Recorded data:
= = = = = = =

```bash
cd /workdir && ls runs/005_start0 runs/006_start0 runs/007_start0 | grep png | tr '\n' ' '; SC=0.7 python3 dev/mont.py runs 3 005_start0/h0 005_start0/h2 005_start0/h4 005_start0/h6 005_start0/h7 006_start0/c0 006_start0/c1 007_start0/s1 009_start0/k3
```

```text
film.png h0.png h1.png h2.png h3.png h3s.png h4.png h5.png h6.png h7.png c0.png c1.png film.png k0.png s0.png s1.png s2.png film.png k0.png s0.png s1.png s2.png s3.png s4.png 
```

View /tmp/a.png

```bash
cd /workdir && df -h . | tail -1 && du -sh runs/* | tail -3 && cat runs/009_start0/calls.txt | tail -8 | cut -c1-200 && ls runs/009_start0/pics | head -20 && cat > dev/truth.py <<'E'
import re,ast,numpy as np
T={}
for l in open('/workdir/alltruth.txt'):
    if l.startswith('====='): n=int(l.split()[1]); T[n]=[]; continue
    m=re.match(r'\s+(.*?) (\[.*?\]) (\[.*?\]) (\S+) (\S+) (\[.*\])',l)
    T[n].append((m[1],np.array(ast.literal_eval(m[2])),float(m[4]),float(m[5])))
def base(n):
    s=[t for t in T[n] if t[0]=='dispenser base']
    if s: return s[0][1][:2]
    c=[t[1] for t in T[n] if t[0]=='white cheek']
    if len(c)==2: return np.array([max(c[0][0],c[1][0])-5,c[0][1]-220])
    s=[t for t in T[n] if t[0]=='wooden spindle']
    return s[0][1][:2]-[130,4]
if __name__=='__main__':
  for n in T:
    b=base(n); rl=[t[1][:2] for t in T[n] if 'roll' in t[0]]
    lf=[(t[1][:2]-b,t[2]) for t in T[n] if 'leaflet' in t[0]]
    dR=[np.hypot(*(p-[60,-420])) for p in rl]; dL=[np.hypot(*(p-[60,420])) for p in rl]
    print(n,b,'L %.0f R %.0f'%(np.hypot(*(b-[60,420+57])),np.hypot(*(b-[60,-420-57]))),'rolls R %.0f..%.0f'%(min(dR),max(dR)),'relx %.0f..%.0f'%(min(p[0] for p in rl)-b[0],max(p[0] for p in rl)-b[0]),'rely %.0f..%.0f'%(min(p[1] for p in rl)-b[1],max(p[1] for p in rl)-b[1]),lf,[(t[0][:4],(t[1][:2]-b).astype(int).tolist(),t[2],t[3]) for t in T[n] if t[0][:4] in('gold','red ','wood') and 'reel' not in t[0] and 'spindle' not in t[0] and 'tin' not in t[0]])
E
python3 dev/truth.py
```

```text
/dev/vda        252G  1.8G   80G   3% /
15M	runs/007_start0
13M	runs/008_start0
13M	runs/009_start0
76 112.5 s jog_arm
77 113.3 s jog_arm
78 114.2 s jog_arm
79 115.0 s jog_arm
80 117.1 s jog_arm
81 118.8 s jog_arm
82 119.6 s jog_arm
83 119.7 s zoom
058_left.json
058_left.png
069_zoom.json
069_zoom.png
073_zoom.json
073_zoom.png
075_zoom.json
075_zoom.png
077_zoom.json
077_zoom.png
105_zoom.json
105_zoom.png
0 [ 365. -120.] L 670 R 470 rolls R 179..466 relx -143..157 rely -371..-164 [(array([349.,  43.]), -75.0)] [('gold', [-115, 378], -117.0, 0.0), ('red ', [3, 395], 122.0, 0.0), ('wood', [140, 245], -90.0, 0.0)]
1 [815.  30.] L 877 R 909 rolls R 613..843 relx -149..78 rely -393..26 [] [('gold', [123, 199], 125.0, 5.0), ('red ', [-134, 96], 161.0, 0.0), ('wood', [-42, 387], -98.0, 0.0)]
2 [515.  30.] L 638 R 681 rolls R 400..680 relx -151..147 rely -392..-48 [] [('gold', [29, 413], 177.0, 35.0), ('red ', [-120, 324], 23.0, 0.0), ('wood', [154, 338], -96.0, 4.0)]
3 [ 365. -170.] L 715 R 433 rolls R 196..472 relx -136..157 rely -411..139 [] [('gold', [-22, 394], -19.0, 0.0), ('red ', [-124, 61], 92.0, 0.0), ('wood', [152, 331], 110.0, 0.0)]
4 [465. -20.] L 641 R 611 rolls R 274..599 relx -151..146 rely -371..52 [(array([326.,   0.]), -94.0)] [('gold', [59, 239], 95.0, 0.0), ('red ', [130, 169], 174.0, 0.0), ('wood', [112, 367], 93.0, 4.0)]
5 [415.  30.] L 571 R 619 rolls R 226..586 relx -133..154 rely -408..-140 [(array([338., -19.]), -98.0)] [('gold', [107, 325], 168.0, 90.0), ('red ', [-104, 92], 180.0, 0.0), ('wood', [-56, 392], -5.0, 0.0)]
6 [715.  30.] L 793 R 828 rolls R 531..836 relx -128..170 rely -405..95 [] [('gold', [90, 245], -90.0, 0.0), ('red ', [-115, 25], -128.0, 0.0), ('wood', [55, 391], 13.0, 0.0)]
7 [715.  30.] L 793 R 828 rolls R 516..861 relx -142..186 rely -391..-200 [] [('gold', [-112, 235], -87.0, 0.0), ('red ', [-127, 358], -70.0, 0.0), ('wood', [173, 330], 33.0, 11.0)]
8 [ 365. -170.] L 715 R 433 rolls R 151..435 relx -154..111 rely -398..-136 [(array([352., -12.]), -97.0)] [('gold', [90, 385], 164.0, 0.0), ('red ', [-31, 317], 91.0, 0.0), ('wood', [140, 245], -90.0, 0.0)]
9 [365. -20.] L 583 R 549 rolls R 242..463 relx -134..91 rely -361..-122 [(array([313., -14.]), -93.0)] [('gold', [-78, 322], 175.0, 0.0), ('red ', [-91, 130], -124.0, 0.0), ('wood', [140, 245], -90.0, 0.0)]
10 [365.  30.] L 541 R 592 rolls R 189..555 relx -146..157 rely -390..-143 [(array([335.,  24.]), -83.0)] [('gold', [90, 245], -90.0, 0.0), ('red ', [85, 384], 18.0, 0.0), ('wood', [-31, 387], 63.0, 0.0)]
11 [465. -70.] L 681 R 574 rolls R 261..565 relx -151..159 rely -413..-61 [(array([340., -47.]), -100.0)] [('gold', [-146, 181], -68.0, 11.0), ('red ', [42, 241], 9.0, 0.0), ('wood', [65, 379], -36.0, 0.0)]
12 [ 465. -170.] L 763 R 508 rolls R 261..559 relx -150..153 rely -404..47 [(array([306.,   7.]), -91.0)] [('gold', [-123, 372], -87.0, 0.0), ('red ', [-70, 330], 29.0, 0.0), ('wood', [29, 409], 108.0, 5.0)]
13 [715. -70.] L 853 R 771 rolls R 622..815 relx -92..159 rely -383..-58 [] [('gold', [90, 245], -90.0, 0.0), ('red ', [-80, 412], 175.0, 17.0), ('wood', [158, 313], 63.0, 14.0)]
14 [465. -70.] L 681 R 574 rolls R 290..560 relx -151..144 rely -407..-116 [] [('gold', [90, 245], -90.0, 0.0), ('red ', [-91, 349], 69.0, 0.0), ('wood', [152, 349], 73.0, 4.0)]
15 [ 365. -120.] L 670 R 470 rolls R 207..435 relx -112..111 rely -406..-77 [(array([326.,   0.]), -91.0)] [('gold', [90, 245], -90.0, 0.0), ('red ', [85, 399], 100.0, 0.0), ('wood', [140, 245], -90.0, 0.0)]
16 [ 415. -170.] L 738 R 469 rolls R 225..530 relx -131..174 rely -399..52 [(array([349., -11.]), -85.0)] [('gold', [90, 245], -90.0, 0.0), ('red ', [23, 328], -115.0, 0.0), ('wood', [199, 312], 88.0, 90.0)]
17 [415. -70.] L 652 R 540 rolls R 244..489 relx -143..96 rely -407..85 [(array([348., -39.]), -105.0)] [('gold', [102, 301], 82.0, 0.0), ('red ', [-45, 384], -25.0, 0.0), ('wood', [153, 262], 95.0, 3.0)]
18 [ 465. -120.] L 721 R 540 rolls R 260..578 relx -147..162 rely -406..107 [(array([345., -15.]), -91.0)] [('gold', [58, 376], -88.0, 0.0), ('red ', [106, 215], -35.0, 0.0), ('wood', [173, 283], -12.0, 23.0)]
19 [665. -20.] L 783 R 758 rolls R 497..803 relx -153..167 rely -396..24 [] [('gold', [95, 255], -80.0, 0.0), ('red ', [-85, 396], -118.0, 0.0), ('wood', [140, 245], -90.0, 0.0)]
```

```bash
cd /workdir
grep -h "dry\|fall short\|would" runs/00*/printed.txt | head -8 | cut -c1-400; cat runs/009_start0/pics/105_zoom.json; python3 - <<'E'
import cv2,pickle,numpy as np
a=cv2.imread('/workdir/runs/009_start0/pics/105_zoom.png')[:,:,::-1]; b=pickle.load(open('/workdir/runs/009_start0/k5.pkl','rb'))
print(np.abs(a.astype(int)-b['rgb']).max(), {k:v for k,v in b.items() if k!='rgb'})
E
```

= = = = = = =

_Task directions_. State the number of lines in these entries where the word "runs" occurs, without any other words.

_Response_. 7